Author : Carin Martiin
Publisher : Routledge
Page : 303 pages
File Size : 18,77 MB
Release : 2016-06-17
Category : History
ISBN : 1315465922
In the years before the Second World War agriculture in most European states was carried out on peasant or small family farms using technologies that relied mainly on organic inputs and local knowledge and skills, supplying products into a market that was partly local or national, partly international. The war applied a profound shock to this system. In some countries farms became battlefields, causing the extensive destruction of buildings, crops and livestock. In others, farmers had to respond to calls from the state for increased production to cope with the effects of wartime disruption of international trade. By the end of the war food was rationed when it was obtainable at all.
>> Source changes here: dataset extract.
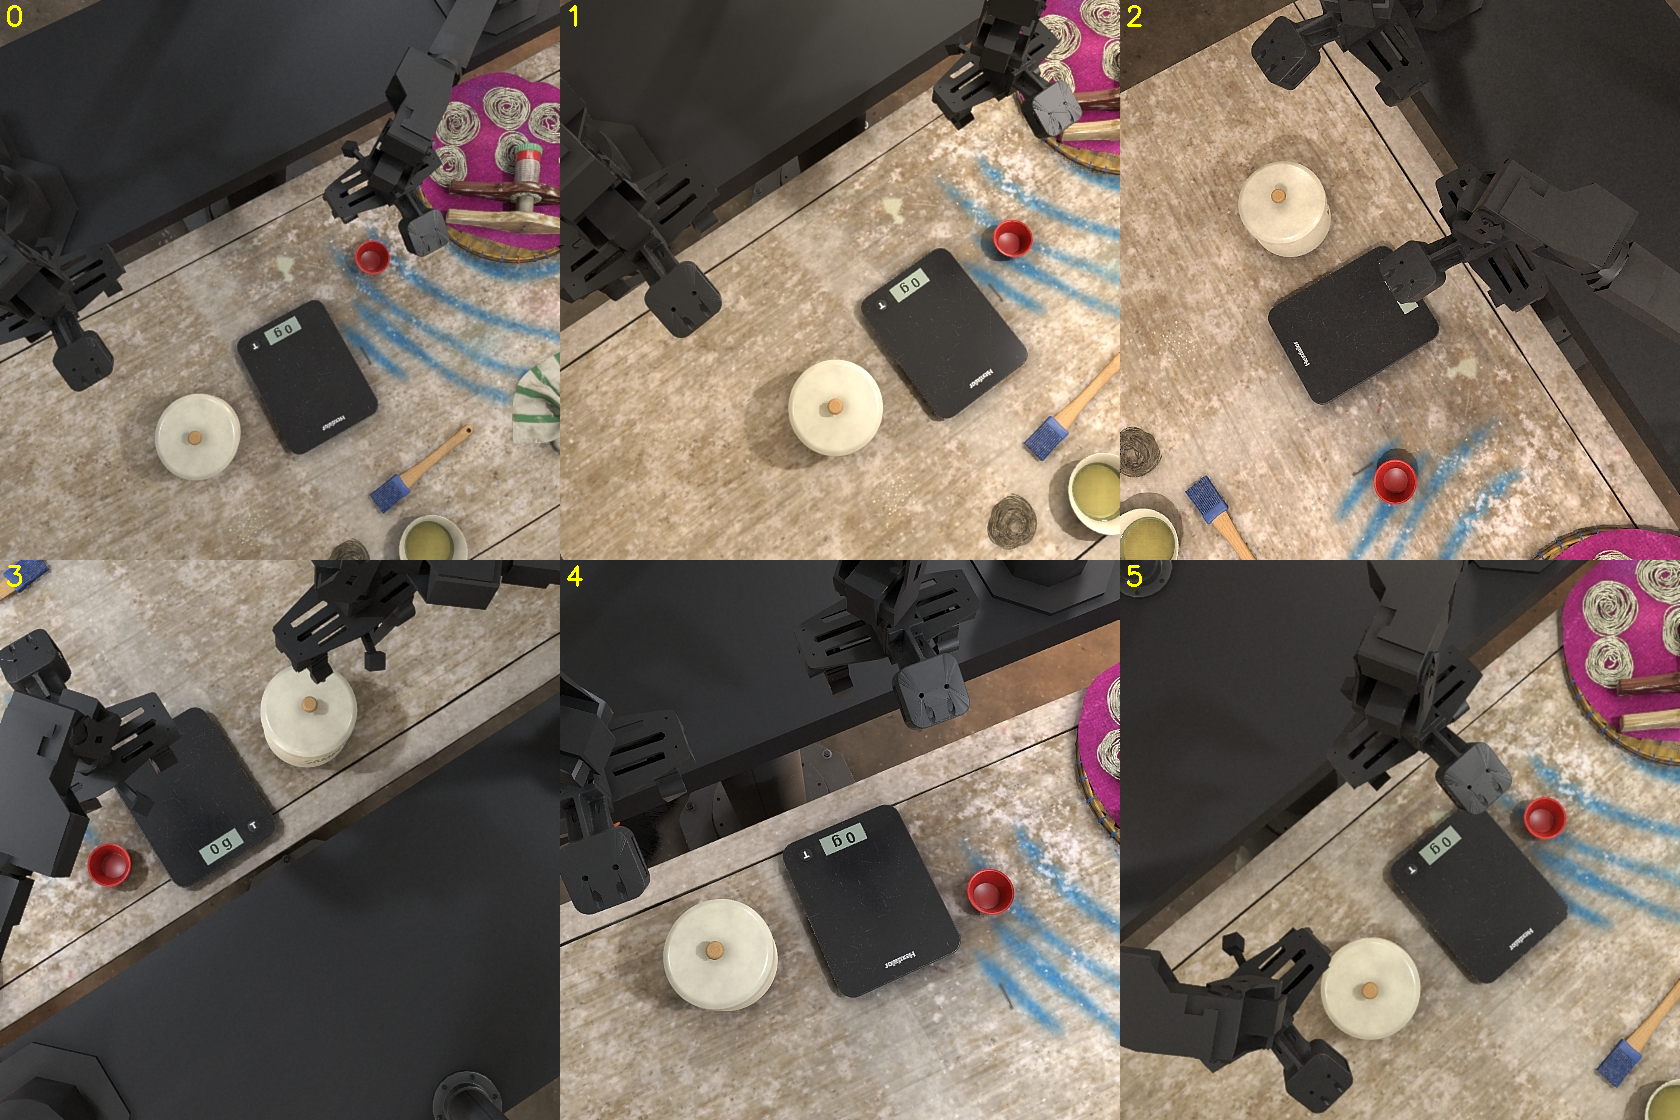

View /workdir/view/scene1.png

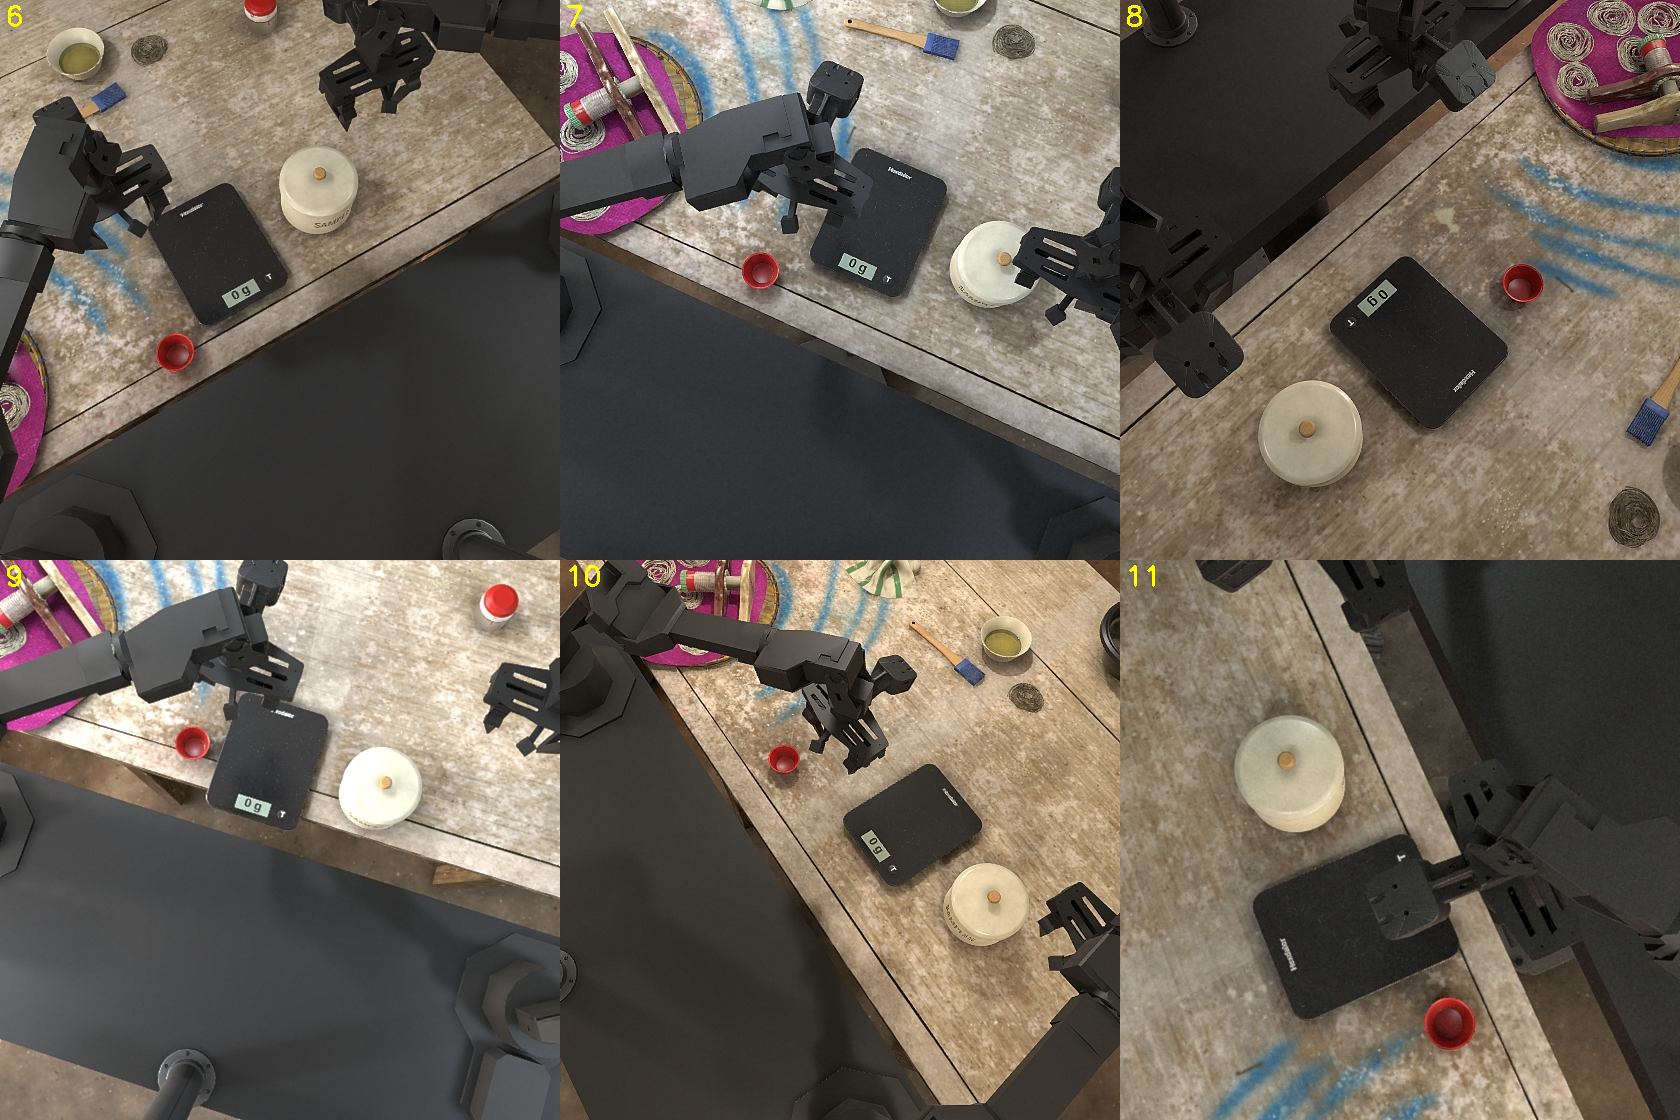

Only fifteen years later the erstwhile enemies were planning ways of bringing about a single agricultural market across much of continental western Europe, as farmers mechanised, motorized, shed labour, invested capital, and adopted new technologies to increase output. This volume brings together scholars working on this period of dramatic technical, commercial and political change in agriculture, from the end of the Second World War to the emergence of the Common Agricultural Policy in the early 1960s. Their work is structured around four themes: the changes in the international political order within which agriculture operated; the emergence of a range of different market regulation schemes that preceded the CAP; changes in technology and the extent to which they were promoted by state policy; and the impact of these political and technical changes on rural societies in western Europe.
Author : Rebecca Earle
Publisher : Cambridge University Press
Page : 321 pages
File Size : 41,55 MB
Release : 2020-06-25
Category : Business & Economics
ISBN : 1108484069
Almost no one knew what a potato was in 1500. Today they are the world's fourth most important food. How did this happen?
Author : Elaine F. Weiss
Publisher : Potomac Books, Inc.
Page : 353 pages
File Size : 30,80 MB
Release : 2008-12
Category : History
ISBN : 1597972738
The women who kept the farms going while the soldiers were Over There
Author :
Publisher : Imperial War Museums
Page : 0 pages
File Size : 13,91 MB
Release : 2016
Category : Cooking, British
ISBN : 9781904897460
When World War II began, Britain had an immediate crisis on its hands: its ability to import food drastically curtailed, the island would very quickly have to find ways both to produce more and use less. For that latter task, the kitchen was the headquarters, and this little book presents the battle plan. Drawn from scattered sources in the archives of the Imperial War Museums and presented here in a charming gift book, the recipes of Victory is in the Kitchen helped guide British cooks as they coped with unprecedented scarcity and restrictions. Rustling up creative dishes out of meager rations, the recipes gathered here include scrap bread pudding, potato pastry, and sheep's heart pie, as well as adapted English standbys like Lancashire hot pot, Queen's Pudding, and crumpets. Interwoven with the recipes are colorful reproductions of inspirational wartime posters, while an introduction sets the historical context. The resulting package is the perfect gift for any cook, a reminder of a time when ration books and recipes had to be made to work together.